27. Juli 2024

Management auf den Punkt gebracht!

Vom Kopf auf die Füße?

INSPIRATION: Man stelle sich einmal vor, dem Unternehmen kommt die Zentrale abhanden. Also räumlich betrachtet. Solches gibt es jetzt im Bankensektor. Wobei – schade um die tolle Skyline in Frankfurt und die fantastische Aussicht dort „from the top“.

„Banking is necessary, banks are not“: Im Jahre 1994 hat Bill Gates diesen Ausspruch getätigt. Heute, 30 Jahre später, haben erste Pioniere die radikale Konsequenz daraus gezogen. Das ist doch beeindruckend! Also auch, dass es 30 Jahre gedauert hat. Welches Tempo doch der Fortschritt hat …


Anzeige:

Machen Sie Ihr Unternehmen zukunftssicherer: Lesen Sie "Bright Future Business", das neue Buch von Prof. Dr. Pero Mićić. Erfahren Sie, welche acht Eigenschaften ein zukunftssicheres Unternehmen ausmachen und wie man sie als Masterplan für die Entwicklung des eigenen Unternehmens wie auch als Checkliste für Investments nutzt. Zum Buch...


Aber auch dass eine deutsche Bank, die Sparda-Bank Berlin, hier sich als Pionier rühmt. Autor Frank Kohler (Von der Bankzentrale zum dezentralen Netzwerk) ist deren Vorstandsvorsitzender und berichtet über die Umstellung. Auslöser war – da schau an: nicht das Bill-Gates-Zitat, sondern – die Pandemie. Die Bank verlagerte das Geschäft zunehmend in digitale Kanäle. Was eben Homeoffice bedeuten konnte für Mitarbeitende, aber auch mobiles Arbeiten. Oder solches im Coworking Space. Oder in irgendeiner Filiale. Und während man das so praktizierte, stellte man fest, und offensichtlich musste man massiv das Tabu verbalisieren: Brauchen wir eine Zentrale?
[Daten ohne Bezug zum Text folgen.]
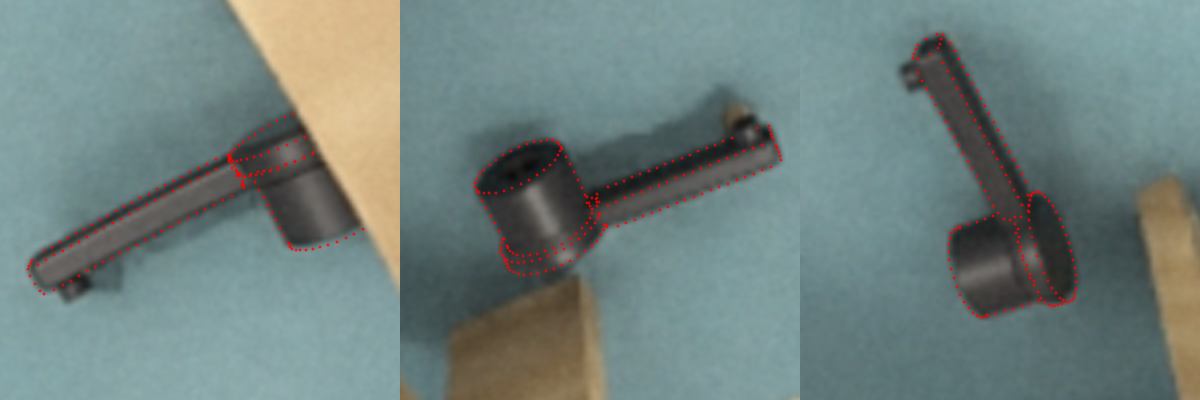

Dezentrale Präsenzstrategie

Die Antwort war ein klares Nein. Wenn man nicht nur von der eigenen Vereinbarkeit von Arbeiten und Freizeit ausging, den vergeudeten Tankfüllungen und Stunden im Stau, sondern radikal vom Kunden herdachte. Zunächst testete man das in Ostdeutschland mit 400, später waren dann 800 Mitarbeitenden mit von der Partie. „Einzelne strategische Standorte wurden in moderne Begegnungsstätten umgewandelt, die nicht nur klassische Beratungsangebote für die Kundschaft bieten, sondern auch Konferenzräume, Veranstaltungsflächen und Einzelarbeitsplätze für jene Mitarbeitende in den zentralen Bereichen, die durch den Wegfall der Zentrale ihr Büro verloren.“

Die Idee gefällt mir: Wenn Platz im Hochregallager frei bleibt, könnte man doch auch Kartoffeln statt Autozubehör einlagern. Und sind die Kartoffeln erst einmal da, werden sie auch gegessen. Seien wir mal ehrlich: Wer braucht diese Räume mit Geldautomaten und Kontoauszugdrucker – außer den Obdachlosen zum Übernachten? Wenn wir also keine Banken mehr brauchen, können wir deren Räume auch umbauen und anderweitig nutzen. Als Café beispielsweise oder Veranstaltungsräumlichkeiten, in denen Lesungen oder Konzerte stattfinden. Treffpunkte eben – mit Hinterzimmern, in denen man sich dann separieren kann. Ist das nicht alte wienerische Tradition? Und kennen wir das nicht aus Großgruppenkonferenzformaten wie dem World Café?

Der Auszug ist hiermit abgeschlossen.